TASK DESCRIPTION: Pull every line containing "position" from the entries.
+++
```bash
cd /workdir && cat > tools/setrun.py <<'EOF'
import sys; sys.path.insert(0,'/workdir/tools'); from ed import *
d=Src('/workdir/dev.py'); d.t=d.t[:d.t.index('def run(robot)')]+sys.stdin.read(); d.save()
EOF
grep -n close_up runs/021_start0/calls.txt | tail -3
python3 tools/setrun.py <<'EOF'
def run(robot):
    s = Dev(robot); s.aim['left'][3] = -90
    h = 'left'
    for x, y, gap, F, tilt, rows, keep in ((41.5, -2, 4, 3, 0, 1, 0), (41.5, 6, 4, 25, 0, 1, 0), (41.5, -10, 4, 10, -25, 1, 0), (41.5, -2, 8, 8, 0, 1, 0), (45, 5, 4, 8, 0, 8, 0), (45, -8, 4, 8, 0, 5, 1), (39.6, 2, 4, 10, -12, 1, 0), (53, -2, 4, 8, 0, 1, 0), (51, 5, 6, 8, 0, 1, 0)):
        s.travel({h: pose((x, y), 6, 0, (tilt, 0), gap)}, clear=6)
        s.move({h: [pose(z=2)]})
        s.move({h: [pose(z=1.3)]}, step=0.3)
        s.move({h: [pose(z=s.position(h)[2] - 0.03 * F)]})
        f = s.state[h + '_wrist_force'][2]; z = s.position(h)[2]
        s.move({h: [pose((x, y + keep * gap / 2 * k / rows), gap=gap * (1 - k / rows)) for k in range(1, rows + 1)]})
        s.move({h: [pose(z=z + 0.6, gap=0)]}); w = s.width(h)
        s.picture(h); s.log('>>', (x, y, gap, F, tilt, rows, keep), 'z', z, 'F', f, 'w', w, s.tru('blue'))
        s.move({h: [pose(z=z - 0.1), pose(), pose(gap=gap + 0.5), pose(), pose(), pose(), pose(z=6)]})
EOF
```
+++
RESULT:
        s.move({h: [pose(z=s.position(h)[2] - 0.03 * F)]})
        f = s.state[h + '_wrist_force'][2]; z = s.position(h)[2]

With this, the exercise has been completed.